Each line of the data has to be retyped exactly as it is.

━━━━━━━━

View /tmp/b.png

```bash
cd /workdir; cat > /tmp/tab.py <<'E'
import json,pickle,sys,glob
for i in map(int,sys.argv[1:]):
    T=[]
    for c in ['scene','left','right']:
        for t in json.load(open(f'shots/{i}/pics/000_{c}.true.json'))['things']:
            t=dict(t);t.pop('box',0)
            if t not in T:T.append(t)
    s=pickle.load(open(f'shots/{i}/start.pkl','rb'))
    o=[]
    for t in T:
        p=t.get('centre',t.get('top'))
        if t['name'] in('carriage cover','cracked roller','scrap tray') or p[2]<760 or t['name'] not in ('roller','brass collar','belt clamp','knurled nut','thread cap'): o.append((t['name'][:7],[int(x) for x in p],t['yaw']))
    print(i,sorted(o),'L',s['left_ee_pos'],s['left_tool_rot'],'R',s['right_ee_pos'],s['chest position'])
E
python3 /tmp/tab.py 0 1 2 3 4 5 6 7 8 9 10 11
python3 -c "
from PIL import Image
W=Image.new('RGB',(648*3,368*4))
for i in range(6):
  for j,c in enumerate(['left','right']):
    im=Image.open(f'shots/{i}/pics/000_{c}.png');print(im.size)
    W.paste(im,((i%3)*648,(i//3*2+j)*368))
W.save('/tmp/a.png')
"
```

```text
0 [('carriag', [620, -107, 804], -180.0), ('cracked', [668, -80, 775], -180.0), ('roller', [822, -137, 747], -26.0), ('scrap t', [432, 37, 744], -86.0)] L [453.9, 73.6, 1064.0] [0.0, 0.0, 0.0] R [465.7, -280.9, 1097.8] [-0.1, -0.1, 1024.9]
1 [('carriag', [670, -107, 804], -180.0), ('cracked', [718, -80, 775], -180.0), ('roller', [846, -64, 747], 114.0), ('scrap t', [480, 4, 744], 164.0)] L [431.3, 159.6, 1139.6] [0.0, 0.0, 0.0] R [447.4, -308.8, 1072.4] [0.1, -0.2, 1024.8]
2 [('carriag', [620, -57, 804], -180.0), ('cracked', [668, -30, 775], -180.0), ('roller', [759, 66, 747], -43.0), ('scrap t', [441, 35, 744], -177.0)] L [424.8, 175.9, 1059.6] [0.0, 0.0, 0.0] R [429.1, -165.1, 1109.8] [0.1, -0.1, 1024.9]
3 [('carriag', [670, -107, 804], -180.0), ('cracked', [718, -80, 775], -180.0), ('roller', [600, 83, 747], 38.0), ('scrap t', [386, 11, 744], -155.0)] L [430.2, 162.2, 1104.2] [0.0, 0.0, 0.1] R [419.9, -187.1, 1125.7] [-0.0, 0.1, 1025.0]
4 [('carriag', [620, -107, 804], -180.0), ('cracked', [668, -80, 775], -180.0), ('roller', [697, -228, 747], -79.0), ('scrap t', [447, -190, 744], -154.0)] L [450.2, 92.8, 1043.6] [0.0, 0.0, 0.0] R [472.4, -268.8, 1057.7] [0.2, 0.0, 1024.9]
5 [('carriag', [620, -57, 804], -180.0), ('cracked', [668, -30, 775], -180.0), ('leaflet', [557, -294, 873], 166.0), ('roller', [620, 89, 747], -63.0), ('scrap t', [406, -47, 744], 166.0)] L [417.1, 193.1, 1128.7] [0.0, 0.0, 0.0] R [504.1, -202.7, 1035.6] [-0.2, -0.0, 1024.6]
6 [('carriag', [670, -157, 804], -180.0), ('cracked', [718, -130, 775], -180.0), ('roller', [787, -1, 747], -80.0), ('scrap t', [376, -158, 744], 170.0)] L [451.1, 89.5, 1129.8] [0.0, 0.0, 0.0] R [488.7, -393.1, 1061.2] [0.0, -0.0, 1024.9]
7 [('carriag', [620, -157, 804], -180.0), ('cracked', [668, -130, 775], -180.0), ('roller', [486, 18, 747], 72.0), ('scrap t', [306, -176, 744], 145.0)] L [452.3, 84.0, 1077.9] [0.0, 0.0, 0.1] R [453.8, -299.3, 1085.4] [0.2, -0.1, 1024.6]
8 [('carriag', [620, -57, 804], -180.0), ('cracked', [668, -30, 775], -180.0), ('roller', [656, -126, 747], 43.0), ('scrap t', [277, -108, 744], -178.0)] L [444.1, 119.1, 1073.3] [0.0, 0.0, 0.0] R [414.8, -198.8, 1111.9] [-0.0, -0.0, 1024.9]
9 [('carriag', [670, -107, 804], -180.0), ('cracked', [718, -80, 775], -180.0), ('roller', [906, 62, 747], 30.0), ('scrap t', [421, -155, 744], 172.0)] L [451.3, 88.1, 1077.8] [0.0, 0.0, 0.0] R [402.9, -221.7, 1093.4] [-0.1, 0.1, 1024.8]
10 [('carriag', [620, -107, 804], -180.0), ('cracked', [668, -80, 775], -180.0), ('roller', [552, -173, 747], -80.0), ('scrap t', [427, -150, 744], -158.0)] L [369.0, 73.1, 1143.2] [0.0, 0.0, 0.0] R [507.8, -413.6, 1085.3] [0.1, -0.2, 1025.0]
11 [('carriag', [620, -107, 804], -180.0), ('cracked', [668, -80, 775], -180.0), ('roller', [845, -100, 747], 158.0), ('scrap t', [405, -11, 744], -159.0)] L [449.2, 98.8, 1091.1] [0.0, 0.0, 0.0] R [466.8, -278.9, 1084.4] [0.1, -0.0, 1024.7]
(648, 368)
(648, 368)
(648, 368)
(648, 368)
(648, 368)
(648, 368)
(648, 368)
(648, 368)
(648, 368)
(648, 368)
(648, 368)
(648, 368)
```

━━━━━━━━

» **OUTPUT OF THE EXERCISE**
View /tmp/b.png

```bash
cd /workdir; cat > /tmp/tab.py <<'E'
import json,pickle,sys,glob
for i in map(int,sys.argv[1:]):
    T=[]
    for c in ['scene','left','right']:
        for t in json.load(open(f'shots/{i}/pics/000_{c}.true.json'))['things']:
            t=dict(t);t.pop('box',0)
            if t not in T:T.append(t)
    s=pickle.load(open(f'shots/{i}/start.pkl','rb'))
    o=[]
    for t in T:
        p=t.get('centre',t.get('top'))
        if t['name'] in('carriage cover','cracked roller','scrap tray') or p[2]<760 or t['name'] not in ('roller','brass collar','belt clamp','knurled nut','thread cap'): o.append((t['name'][:7],[int(x) for x in p],t['yaw']))
    print(i,sorted(o),'L',s['left_ee_pos'],s['left_tool_rot'],'R',s['right_ee_pos'],s['chest position'])
E
python3 /tmp/tab.py 0 1 2 3 4 5 6 7 8 9 10 11
python3 -c "
from PIL import Image
W=Image.new('RGB',(648*3,368*4))
for i in range(6):
  for j,c in enumerate(['left','right']):
    im=Image.open(f'shots/{i}/pics/000_{c}.png');print(im.size)
    W.paste(im,((i%3)*648,(i//3*2+j)*368))
W.save('/tmp/a.png')
"
```

```text
0 [('carriag', [620, -107, 804], -180.0), ('cracked', [668, -80, 775], -180.0), ('roller', [822, -137, 747], -26.0), ('scrap t', [432, 37, 744], -86.0)] L [453.9, 73.6, 1064.0] [0.0, 0.0, 0.0] R [465.7, -280.9, 1097.8] [-0.1, -0.1, 1024.9]
1 [('carriag', [670, -107, 804], -180.0), ('cracked', [718, -80, 775], -180.0), ('roller', [846, -64, 747], 114.0), ('scrap t', [480, 4, 744], 164.0)] L [431.3, 159.6, 1139.6] [0.0, 0.0, 0.0] R [447.4, -308.8, 1072.4] [0.1, -0.2, 1024.8]
2 [('carriag', [620, -57, 804], -180.0), ('cracked', [668, -30, 775], -180.0), ('roller', [759, 66, 747], -43.0), ('scrap t', [441, 35, 744], -177.0)] L [424.8, 175.9, 1059.6] [0.0, 0.0, 0.0] R [429.1, -165.1, 1109.8] [0.1, -0.1, 1024.9]
3 [('carriag', [670, -107, 804], -180.0), ('cracked', [718, -80, 775], -180.0), ('roller', [600, 83, 747], 38.0), ('scrap t', [386, 11, 744], -155.0)] L [430.2, 162.2, 1104.2] [0.0, 0.0, 0.1] R [419.9, -187.1, 1125.7] [-0.0, 0.1, 1025.0]
4 [('carriag', [620, -107, 804], -180.0), ('cracked', [668, -80, 775], -180.0), ('roller', [697, -228, 747], -79.0), ('scrap t', [447, -190, 744], -154.0)] L [450.2, 92.8, 1043.6] [0.0, 0.0, 0.0] R [472.4, -268.8, 1057.7] [0.2, 0.0, 1024.9]
5 [('carriag', [620, -57, 804], -180.0), ('cracked', [668, -30, 775], -180.0), ('leaflet', [557, -294, 873], 166.0), ('roller', [620, 89, 747], -63.0), ('scrap t', [406, -47, 744], 166.0)] L [417.1, 193.1, 1128.7] [0.0, 0.0, 0.0] R [504.1, -202.7, 1035.6] [-0.2, -0.0, 1024.6]
6 [('carriag', [670, -157, 804], -180.0), ('cracked', [718, -130, 775], -180.0), ('roller', [787, -1, 747], -80.0), ('scrap t', [376, -158, 744], 170.0)] L [451.1, 89.5, 1129.8] [0.0, 0.0, 0.0] R [488.7, -393.1, 1061.2] [0.0, -0.0, 1024.9]
7 [('carriag', [620, -157, 804], -180.0), ('cracked', [668, -130, 775], -180.0), ('roller', [486, 18, 747], 72.0), ('scrap t', [306, -176, 744], 145.0)] L [452.3, 84.0, 1077.9] [0.0, 0.0, 0.1] R [453.8, -299.3, 1085.4] [0.2, -0.1, 1024.6]
8 [('carriag', [620, -57, 804], -180.0), ('cracked', [668, -30, 775], -180.0), ('roller', [656, -126, 747], 43.0), ('scrap t', [277, -108, 744], -178.0)] L [444.1, 119.1, 1073.3] [0.0, 0.0, 0.0] R [414.8, -198.8, 1111.9] [-0.0, -0.0, 1024.9]
9 [('carriag', [670, -107, 804], -180.0), ('cracked', [718, -80, 775], -180.0), ('roller', [906, 62, 747], 30.0), ('scrap t', [421, -155, 744], 172.0)] L [451.3, 88.1, 1077.8] [0.0, 0.0, 0.0] R [402.9, -221.7, 1093.4] [-0.1, 0.1, 1024.8]
10 [('carriag', [620, -107, 804], -180.0), ('cracked', [668, -80, 775], -180.0), ('roller', [552, -173, 747], -80.0), ('scrap t', [427, -150, 744], -158.0)] L [369.0, 73.1, 1143.2] [0.0, 0.0, 0.0] R [507.8, -413.6, 1085.3] [0.1, -0.2, 1025.0]
11 [('carriag', [620, -107, 804], -180.0), ('cracked', [668, -80, 775], -180.0), ('roller', [845, -100, 747], 158.0), ('scrap t', [405, -11, 744], -159.0)] L [449.2, 98.8, 1091.1] [0.0, 0.0, 0.0] R [466.8, -278.9, 1084.4] [0.1, -0.0, 1024.7]
(648, 368)
(648, 368)
(648, 368)
(648, 368)
(648, 368)
(648, 368)
(648, 368)
(648, 368)
(648, 368)
(648, 368)
(648, 368)
(648, 368)
```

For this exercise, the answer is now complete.